Chico's Tacos, a Love Story

One gringo's desire for an El Paso institution is finally satisfied in New York City

Chico's Tacos, a Love Story
Arthur Bovino

"Out in the West Texas town of El Paso
I fell in love with some Mexican food.
Day-time would find me in old Chico's Tacos;
Eating flautas soaked in a salsa that wooed."

It was 13 years ago that I first had Chico's Tacos in El Paso, Texas. I'd moved there for a month and a half for a change of scene at the invitation of a college friend who had for years waxed poetic about vast blue skies, White Sands, and Mexican food in his West Texas hometown.

It was a long trip. I had $850 to my name and a Greyhound ticket. After two days, three hours, and 55 minutes of sitting next to oversized aislemates, eating fuel-stop food, sleeping as much as humanly possible, and feeling as if there were still days left of watching the road race by with a teenage mother, baby in arm, asleep on my shoulder, I was ready to arrive. More importantly, I was ready to eat. I just didn't know how ready I was for Chico's.

"First thing we need," my friend Fabian Saucedo said at the depot, before we put my bag in the car, "is to get flautas at Chico's. It's the first thing I do when I come home. I need a fix and you need to try them."

No indication of the greatness within. (Photo courtesy J.L. Powers)

To native El Pasoans, that's a familiar refrain, one that's inspiration began in 1953 when local boxing promoter Joe Mora opened the first Chico's Tacos (his children have run it since his death in 1992). But pulling up to any of the five locations gave visitors no indication that they're about to have a formative Tex-Mex experience.

The signs outside the drab, unimpressive buildings, "CHICO'S TACOS: HAMBURGERS-BURRITOS-HOT DOGS," also gave no indication of the joints' signature dish: three rolled "tacos" containing ground beef, covered in finely shredded cheese, all soaked in translucent red "salsa" in a white cardboard boat, and topped with jalapeño salsa.
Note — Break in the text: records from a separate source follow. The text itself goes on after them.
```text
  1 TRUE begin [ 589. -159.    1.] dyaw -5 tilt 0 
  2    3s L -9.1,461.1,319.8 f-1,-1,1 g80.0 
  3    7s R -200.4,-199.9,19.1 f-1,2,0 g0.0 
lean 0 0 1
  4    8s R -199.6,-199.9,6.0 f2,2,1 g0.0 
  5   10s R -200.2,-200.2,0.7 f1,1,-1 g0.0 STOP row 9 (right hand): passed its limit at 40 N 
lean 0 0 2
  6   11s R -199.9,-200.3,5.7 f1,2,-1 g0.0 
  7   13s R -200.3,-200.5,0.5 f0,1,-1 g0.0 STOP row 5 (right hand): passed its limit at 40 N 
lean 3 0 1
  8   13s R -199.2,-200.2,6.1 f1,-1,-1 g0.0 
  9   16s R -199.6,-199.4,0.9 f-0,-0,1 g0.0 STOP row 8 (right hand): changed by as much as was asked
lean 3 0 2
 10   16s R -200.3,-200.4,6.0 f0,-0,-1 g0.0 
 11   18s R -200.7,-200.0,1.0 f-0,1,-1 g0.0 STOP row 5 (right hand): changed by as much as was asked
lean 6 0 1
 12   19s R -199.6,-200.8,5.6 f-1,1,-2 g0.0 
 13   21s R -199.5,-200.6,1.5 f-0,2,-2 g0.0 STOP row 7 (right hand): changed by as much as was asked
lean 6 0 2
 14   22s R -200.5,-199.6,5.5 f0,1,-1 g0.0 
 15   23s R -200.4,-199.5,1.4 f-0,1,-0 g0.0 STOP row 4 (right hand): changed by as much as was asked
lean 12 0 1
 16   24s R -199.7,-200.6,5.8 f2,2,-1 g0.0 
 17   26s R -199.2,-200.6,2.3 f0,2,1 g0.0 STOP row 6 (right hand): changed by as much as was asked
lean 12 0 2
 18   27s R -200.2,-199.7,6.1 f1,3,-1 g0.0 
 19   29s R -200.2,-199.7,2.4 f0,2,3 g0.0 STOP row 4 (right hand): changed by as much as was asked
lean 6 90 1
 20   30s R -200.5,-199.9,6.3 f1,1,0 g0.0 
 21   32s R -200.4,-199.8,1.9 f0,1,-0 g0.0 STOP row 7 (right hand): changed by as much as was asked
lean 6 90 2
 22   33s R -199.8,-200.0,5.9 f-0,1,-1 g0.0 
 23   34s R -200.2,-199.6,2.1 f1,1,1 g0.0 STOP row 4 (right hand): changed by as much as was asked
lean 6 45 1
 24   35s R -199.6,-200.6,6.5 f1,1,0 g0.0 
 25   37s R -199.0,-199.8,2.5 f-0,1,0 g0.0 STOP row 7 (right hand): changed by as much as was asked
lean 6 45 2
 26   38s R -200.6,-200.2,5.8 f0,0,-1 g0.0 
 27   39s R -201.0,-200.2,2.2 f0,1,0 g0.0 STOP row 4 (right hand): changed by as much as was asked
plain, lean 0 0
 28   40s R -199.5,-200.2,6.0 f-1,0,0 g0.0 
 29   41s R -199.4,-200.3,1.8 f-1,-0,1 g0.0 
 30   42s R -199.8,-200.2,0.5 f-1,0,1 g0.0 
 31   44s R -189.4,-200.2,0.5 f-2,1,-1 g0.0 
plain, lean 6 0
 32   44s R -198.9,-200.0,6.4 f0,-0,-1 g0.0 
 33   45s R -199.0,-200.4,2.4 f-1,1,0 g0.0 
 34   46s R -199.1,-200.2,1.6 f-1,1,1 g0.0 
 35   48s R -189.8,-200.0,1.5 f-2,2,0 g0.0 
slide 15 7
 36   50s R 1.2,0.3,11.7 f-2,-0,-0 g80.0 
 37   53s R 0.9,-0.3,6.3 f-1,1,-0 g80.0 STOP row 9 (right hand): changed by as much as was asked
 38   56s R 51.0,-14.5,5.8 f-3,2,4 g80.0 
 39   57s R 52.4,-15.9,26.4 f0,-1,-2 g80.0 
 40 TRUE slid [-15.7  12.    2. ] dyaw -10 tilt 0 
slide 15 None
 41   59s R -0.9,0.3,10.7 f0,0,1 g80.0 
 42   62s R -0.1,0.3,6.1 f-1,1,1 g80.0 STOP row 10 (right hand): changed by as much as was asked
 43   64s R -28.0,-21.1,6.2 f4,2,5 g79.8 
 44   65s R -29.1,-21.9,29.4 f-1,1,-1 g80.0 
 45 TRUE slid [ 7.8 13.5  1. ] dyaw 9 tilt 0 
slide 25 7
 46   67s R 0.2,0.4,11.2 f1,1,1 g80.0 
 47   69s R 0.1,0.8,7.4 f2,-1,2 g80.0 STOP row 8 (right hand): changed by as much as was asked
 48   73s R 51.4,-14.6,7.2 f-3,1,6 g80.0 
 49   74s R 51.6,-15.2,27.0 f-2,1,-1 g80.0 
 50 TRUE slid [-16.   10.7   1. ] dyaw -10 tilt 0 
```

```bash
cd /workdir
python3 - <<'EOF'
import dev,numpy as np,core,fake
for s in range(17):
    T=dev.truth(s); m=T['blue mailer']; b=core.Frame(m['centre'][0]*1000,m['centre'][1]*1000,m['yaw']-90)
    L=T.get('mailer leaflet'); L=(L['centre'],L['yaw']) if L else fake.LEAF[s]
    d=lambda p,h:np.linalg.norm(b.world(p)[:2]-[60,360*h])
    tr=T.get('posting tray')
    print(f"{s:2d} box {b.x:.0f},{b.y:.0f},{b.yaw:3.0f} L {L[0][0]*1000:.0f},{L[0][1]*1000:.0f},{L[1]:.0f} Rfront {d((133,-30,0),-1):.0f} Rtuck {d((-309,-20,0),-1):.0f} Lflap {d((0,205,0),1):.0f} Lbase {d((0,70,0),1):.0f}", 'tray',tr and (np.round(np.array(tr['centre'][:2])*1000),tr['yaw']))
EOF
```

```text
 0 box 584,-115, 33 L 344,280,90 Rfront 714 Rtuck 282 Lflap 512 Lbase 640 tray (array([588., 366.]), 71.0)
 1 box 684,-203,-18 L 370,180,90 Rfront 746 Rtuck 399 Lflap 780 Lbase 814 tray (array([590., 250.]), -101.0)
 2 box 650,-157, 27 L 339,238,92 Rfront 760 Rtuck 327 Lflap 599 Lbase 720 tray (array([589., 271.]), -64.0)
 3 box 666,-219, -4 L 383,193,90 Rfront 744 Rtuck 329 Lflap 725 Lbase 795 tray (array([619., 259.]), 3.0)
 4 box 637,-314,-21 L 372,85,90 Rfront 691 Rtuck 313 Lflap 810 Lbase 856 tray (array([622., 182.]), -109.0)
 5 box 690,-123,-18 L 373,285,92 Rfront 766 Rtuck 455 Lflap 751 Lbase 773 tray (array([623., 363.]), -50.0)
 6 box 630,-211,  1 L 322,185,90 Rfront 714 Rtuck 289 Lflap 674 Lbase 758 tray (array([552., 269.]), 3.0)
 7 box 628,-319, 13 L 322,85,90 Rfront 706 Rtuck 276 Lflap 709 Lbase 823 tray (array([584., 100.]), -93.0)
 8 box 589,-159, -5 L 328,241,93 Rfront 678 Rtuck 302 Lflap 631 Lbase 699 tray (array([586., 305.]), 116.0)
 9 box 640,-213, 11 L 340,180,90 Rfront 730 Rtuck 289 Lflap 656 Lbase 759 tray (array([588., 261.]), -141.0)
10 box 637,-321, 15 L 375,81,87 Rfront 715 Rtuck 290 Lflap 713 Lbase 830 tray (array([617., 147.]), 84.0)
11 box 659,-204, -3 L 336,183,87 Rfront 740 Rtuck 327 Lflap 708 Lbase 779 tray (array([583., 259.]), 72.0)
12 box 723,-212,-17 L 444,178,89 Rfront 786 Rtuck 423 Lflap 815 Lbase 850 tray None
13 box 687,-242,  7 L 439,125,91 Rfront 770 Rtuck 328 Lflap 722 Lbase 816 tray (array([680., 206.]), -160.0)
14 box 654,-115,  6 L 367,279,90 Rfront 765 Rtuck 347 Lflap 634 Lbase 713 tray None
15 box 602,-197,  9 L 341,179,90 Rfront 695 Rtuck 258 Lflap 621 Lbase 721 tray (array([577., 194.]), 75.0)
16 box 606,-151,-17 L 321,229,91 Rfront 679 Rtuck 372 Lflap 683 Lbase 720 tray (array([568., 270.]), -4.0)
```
Expectations are similarly low when the dish is set in front of you.

"What on Earth is this and how badly am I going to pay for it later," I thought as we brought trays of the tacos back to a booth, balancing carefully so as not to spill what could only really be described as red water that was filled almost to the top of the fast-food boat.

There's not much else to see. Take the cheese, for example — government issue? It's so finely shredded you could swear you see powder. And the combination of both almost completely covers the tightly rolled taquitos.

But something happens with that first bite. The "flautas" are crunchy, but soaked in the salsa the crispness begins to give. And though it's more like a thin broth, there's surprisingly good flavor. The heat of the broth melts the cheese, turning it into a hot soupy mess of flavor punched up by the heat of the jalapeño sauce. There's a hot, tailor-made, dip-with-every-bite experience. And there's no need for plastic utensils. You just pick one up, bite, dip, and bite again until they're all gone and you're left with a quarter-inch of cheese and sauce that begs you to drink it. It's addictive.

I was so smitten that while working at The New York Times' Dining Section in 2006, I suggested Chico's Tacos to then restaurant critic Frank Bruni as a stop on his cross-country tour of America's best fast food. They made the cut in his recap of the trip. Bruni's not the only well-known food person to have given Chico's a nod of approval. Chef and Food Network personality Aarón Sanchez, a native El Pasoan, aptly explained on the show The Best Thing I Ever Ate — With My Hands, that this dish that should be "destined for failure," one of the most unattractive things you'll ever see, is also one of the best things you'll ever eat.